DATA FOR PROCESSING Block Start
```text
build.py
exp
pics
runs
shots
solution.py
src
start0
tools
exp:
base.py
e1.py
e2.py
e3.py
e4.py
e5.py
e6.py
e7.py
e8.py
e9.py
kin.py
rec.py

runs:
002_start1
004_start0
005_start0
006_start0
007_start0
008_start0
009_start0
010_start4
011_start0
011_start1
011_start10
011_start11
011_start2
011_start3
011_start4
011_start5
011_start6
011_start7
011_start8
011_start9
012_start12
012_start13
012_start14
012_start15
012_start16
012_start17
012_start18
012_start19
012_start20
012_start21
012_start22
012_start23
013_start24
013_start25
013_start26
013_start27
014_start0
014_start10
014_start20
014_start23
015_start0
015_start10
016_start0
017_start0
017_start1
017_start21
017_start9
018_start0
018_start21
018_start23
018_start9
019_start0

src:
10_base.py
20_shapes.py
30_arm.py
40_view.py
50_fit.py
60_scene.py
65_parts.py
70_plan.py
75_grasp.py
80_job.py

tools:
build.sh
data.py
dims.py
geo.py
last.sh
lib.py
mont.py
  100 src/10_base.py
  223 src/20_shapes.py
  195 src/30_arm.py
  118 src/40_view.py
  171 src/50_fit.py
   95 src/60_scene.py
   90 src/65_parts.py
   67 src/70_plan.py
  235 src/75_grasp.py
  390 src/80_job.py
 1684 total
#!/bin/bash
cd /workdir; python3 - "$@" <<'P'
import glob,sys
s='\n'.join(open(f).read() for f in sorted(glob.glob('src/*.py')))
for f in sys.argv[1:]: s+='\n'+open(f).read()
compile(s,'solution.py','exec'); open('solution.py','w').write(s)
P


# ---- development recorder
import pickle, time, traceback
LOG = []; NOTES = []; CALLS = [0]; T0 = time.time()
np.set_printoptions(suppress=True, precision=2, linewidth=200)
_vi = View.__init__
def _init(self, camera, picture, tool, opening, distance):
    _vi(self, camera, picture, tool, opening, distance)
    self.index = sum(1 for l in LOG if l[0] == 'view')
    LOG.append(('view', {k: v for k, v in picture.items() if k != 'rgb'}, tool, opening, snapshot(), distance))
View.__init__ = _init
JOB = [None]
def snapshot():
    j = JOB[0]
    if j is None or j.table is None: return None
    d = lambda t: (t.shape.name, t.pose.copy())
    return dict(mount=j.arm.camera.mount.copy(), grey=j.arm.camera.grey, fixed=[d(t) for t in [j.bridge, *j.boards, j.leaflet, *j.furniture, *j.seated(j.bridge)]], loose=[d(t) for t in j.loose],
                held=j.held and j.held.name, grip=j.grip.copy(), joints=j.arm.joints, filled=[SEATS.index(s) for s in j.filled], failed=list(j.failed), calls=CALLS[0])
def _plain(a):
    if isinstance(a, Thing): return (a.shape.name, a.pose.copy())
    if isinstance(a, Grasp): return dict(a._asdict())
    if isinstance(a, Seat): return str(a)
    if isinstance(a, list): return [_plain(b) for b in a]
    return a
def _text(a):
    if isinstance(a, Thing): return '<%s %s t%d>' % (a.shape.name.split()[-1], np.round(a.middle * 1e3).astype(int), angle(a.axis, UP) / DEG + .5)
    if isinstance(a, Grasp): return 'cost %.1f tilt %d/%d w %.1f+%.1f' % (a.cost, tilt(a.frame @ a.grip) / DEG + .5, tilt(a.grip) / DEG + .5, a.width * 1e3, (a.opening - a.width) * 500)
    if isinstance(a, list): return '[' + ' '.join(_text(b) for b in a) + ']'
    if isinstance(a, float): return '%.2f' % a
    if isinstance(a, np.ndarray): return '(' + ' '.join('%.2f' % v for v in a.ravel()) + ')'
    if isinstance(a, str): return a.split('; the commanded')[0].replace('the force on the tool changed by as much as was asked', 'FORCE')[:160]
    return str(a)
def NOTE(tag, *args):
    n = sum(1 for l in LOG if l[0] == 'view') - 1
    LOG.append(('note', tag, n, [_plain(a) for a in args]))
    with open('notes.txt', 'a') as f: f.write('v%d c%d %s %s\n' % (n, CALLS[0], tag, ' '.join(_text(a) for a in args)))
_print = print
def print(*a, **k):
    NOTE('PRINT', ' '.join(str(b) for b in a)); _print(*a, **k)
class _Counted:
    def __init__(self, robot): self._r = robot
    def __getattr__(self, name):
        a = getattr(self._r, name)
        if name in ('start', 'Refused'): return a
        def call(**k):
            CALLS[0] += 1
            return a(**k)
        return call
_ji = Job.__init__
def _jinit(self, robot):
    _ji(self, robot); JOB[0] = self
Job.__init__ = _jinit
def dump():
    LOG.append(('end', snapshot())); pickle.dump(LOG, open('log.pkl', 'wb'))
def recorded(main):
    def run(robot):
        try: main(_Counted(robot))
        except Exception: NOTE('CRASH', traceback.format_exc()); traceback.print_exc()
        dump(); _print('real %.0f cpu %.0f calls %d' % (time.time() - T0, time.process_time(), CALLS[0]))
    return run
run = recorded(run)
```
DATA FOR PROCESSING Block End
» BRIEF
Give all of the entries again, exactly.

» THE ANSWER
```text
build.py
exp
pics
runs
shots
solution.py
src
start0
tools
exp:
base.py
e1.py
e2.py
e3.py
e4.py
e5.py
e6.py
e7.py
e8.py
e9.py
kin.py
rec.py

runs:
002_start1
004_start0
005_start0
006_start0
007_start0
008_start0
009_start0
010_start4
011_start0
011_start1
011_start10
011_start11
011_start2
011_start3
011_start4
011_start5
011_start6
011_start7
011_start8
011_start9
012_start12
012_start13
012_start14
012_start15
012_start16
012_start17
012_start18
012_start19
012_start20
012_start21
012_start22
012_start23
013_start24
013_start25
013_start26
013_start27
014_start0
014_start10
014_start20
014_start23
015_start0
015_start10
016_start0
017_start0
017_start1
017_start21
017_start9
018_start0
018_start21
018_start23
018_start9
019_start0

src:
10_base.py
20_shapes.py
30_arm.py
40_view.py
50_fit.py
60_scene.py
65_parts.py
70_plan.py
75_grasp.py
80_job.py

tools:
build.sh
data.py
dims.py
geo.py
last.sh
lib.py
mont.py
  100 src/10_base.py
  223 src/20_shapes.py
  195 src/30_arm.py
  118 src/40_view.py
  171 src/50_fit.py
   95 src/60_scene.py
   90 src/65_parts.py
   67 src/70_plan.py
  235 src/75_grasp.py
  390 src/80_job.py
 1684 total
#!/bin/bash
cd /workdir; python3 - "$@" <<'P'
import glob,sys
s='\n'.join(open(f).read() for f in sorted(glob.glob('src/*.py')))
for f in sys.argv[1:]: s+='\n'+open(f).read()
compile(s,'solution.py','exec'); open('solution.py','w').write(s)
P


# ---- development recorder
import pickle, time, traceback
LOG = []; NOTES = []; CALLS = [0]; T0 = time.time()
np.set_printoptions(suppress=True, precision=2, linewidth=200)
_vi = View.__init__
def _init(self, camera, picture, tool, opening, distance):
    _vi(self, camera, picture, tool, opening, distance)
    self.index = sum(1 for l in LOG if l[0] == 'view')
    LOG.append(('view', {k: v for k, v in picture.items() if k != 'rgb'}, tool, opening, snapshot(), distance))
View.__init__ = _init
JOB = [None]
def snapshot():
    j = JOB[0]
    if j is None or j.table is None: return None
    d = lambda t: (t.shape.name, t.pose.copy())
    return dict(mount=j.arm.camera.mount.copy(), grey=j.arm.camera.grey, fixed=[d(t) for t in [j.bridge, *j.boards, j.leaflet, *j.furniture, *j.seated(j.bridge)]], loose=[d(t) for t in j.loose],
                held=j.held and j.held.name, grip=j.grip.copy(), joints=j.arm.joints, filled=[SEATS.index(s) for s in j.filled], failed=list(j.failed), calls=CALLS[0])
def _plain(a):
    if isinstance(a, Thing): return (a.shape.name, a.pose.copy())
    if isinstance(a, Grasp): return dict(a._asdict())
    if isinstance(a, Seat): return str(a)
    if isinstance(a, list): return [_plain(b) for b in a]
    return a
def _text(a):
    if isinstance(a, Thing): return '<%s %s t%d>' % (a.shape.name.split()[-1], np.round(a.middle * 1e3).astype(int), angle(a.axis, UP) / DEG + .5)
    if isinstance(a, Grasp): return 'cost %.1f tilt %d/%d w %.1f+%.1f' % (a.cost, tilt(a.frame @ a.grip) / DEG + .5, tilt(a.grip) / DEG + .5, a.width * 1e3, (a.opening - a.width) * 500)
    if isinstance(a, list): return '[' + ' '.join(_text(b) for b in a) + ']'
    if isinstance(a, float): return '%.2f' % a
    if isinstance(a, np.ndarray): return '(' + ' '.join('%.2f' % v for v in a.ravel()) + ')'
    if isinstance(a, str): return a.split('; the commanded')[0].replace('the force on the tool changed by as much as was asked', 'FORCE')[:160]
    return str(a)
def NOTE(tag, *args):
    n = sum(1 for l in LOG if l[0] == 'view') - 1
    LOG.append(('note', tag, n, [_plain(a) for a in args]))
    with open('notes.txt', 'a') as f: f.write('v%d c%d %s %s\n' % (n, CALLS[0], tag, ' '.join(_text(a) for a in args)))
_print = print
def print(*a, **k):
    NOTE('PRINT', ' '.join(str(b) for b in a)); _print(*a, **k)
class _Counted:
    def __init__(self, robot): self._r = robot
    def __getattr__(self, name):
        a = getattr(self._r, name)
        if name in ('start', 'Refused'): return a
        def call(**k):
            CALLS[0] += 1
            return a(**k)
        return call
_ji = Job.__init__
def _jinit(self, robot):
    _ji(self, robot); JOB[0] = self
Job.__init__ = _jinit
def dump():
    LOG.append(('end', snapshot())); pickle.dump(LOG, open('log.pkl', 'wb'))
def recorded(main):
    def run(robot):
        try: main(_Counted(robot))
        except Exception: NOTE('CRASH', traceback.format_exc()); traceback.print_exc()
        dump(); _print('real %.0f cpu %.0f calls %d' % (time.time() - T0, time.process_time(), CALLS[0]))
    return run
run = recorded(run)
```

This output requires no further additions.